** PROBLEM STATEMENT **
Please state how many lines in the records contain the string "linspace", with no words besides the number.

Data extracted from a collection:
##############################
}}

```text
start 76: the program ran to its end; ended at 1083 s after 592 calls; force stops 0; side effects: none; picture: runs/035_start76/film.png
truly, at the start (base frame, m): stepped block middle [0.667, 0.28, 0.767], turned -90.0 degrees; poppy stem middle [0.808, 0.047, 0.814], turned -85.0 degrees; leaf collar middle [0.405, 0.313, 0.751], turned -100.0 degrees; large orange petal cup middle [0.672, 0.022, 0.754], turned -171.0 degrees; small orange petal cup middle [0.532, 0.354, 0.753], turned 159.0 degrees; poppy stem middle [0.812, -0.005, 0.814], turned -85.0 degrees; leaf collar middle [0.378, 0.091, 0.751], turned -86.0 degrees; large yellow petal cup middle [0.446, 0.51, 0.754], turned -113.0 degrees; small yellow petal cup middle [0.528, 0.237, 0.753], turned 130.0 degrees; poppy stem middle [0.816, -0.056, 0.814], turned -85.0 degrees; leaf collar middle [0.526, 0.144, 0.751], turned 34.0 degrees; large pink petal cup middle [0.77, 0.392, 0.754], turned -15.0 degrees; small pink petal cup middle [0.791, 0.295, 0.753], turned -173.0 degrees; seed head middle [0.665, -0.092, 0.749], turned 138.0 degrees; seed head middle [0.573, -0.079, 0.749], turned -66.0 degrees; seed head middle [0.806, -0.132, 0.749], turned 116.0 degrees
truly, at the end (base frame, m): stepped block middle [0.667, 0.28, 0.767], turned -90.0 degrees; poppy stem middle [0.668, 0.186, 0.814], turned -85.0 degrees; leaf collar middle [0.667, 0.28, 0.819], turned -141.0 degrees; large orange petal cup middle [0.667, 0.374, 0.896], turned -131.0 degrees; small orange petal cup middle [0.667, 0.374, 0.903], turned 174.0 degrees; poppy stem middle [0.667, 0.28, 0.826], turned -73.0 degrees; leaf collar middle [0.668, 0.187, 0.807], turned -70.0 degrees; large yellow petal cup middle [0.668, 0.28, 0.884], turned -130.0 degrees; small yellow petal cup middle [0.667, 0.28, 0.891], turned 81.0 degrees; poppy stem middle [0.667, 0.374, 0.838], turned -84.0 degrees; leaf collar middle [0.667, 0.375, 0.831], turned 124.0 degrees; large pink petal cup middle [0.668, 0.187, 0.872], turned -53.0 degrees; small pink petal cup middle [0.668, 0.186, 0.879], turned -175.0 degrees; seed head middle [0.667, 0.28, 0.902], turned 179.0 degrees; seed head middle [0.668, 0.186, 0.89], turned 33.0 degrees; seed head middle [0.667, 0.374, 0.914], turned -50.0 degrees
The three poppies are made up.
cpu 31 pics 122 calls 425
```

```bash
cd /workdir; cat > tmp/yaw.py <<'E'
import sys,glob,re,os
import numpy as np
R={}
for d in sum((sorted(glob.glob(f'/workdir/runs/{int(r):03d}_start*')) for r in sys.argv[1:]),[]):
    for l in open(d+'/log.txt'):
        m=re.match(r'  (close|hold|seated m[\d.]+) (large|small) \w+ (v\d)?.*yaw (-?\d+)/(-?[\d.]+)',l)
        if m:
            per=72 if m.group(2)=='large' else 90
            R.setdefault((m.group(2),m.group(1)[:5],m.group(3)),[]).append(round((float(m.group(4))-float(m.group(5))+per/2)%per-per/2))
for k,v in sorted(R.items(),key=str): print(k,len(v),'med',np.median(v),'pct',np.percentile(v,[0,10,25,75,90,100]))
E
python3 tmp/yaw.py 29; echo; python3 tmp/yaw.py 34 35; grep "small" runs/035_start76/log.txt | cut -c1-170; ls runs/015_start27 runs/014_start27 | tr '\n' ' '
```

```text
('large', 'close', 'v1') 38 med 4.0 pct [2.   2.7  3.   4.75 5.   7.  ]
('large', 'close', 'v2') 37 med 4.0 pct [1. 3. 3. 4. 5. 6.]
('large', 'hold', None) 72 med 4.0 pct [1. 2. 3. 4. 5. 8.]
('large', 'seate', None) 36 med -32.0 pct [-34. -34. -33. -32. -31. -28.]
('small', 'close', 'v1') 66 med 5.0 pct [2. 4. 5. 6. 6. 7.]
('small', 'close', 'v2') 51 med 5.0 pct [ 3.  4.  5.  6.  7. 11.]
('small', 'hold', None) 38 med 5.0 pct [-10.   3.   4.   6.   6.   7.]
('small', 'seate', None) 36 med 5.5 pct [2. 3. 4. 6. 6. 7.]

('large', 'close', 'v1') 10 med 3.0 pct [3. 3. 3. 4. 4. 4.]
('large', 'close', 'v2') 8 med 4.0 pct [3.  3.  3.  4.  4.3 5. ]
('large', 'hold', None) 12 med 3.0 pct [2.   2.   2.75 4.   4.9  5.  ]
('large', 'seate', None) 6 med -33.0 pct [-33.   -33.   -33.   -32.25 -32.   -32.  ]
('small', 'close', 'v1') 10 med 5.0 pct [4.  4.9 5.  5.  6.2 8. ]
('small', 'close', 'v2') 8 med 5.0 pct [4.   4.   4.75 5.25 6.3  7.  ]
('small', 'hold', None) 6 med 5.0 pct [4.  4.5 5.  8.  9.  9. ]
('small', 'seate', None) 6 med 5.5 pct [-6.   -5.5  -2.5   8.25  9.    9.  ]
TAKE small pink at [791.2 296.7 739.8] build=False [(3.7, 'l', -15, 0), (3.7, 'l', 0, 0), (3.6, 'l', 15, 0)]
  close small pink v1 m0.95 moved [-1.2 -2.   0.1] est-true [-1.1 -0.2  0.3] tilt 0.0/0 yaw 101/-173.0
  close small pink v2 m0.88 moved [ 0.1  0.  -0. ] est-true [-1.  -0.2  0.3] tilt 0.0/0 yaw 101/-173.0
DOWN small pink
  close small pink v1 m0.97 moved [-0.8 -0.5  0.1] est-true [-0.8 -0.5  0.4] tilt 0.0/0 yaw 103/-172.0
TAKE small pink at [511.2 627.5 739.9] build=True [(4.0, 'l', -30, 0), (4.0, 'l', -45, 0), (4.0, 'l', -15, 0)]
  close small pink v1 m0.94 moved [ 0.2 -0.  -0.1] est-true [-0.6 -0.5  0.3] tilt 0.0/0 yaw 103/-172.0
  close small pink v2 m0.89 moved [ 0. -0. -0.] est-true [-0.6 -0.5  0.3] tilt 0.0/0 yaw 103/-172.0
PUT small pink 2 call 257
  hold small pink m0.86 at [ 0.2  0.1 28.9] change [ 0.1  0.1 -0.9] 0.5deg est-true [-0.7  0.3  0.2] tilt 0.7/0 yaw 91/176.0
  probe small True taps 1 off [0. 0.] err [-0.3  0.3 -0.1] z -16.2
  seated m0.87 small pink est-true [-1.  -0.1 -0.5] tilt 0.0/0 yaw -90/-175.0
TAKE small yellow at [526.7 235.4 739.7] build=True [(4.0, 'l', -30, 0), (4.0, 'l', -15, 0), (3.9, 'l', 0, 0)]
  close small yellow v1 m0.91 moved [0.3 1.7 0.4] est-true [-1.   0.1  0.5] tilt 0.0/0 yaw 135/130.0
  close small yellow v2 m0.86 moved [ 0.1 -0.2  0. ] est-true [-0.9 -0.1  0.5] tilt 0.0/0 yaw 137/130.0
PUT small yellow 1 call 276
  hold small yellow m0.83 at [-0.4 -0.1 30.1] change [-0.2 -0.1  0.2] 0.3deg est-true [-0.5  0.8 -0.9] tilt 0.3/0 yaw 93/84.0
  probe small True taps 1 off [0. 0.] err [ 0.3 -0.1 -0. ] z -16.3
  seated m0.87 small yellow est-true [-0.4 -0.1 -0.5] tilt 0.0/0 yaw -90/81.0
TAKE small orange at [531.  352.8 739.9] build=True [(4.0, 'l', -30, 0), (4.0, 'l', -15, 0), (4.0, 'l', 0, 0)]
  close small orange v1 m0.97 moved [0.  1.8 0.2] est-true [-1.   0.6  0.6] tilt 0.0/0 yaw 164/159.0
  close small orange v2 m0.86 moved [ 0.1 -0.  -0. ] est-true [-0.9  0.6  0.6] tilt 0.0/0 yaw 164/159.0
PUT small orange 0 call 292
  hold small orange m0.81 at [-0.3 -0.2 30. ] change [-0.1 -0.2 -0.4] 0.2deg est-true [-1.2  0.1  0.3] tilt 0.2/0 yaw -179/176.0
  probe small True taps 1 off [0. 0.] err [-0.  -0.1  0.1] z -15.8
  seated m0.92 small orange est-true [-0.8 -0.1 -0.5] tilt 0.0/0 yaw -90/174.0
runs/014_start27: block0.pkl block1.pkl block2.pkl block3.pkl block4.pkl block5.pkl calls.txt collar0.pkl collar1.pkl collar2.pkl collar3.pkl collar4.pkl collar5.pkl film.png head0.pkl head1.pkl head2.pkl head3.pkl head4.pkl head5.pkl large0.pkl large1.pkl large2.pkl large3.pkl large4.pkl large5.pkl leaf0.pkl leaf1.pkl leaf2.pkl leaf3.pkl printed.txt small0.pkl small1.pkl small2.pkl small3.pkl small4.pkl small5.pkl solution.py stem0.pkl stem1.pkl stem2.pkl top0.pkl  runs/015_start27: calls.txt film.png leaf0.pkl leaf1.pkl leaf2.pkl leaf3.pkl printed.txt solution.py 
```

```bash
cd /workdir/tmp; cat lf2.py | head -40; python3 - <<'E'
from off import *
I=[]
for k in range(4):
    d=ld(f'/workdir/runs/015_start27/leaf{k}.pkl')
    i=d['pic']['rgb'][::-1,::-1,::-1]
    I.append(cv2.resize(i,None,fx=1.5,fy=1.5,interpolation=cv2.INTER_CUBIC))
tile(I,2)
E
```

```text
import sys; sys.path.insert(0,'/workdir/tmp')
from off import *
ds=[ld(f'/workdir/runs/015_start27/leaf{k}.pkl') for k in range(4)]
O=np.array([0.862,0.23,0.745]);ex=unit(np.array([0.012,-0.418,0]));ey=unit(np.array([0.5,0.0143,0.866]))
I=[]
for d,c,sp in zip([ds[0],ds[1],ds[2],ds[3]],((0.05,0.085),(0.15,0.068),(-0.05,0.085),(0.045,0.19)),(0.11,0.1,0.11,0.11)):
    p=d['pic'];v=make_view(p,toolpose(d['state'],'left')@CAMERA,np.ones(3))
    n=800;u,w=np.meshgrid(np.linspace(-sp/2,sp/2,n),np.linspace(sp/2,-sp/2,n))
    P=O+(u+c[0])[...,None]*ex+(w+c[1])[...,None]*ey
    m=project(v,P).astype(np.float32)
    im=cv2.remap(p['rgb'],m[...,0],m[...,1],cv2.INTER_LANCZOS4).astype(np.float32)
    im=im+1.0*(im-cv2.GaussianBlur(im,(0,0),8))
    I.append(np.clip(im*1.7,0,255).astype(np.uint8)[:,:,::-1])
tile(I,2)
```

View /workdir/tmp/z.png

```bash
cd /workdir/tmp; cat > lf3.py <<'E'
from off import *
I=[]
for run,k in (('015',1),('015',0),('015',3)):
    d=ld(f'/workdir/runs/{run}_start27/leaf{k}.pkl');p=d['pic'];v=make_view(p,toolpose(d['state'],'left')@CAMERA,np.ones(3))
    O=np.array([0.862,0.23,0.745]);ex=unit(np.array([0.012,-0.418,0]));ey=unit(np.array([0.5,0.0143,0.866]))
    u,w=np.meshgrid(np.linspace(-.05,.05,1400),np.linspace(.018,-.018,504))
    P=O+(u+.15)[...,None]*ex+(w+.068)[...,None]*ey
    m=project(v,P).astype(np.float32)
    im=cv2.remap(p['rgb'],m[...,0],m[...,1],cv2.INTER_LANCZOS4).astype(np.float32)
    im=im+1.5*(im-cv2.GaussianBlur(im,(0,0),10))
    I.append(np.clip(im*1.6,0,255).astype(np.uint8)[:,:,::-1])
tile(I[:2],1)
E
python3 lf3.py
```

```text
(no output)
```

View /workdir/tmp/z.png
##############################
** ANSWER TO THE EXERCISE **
2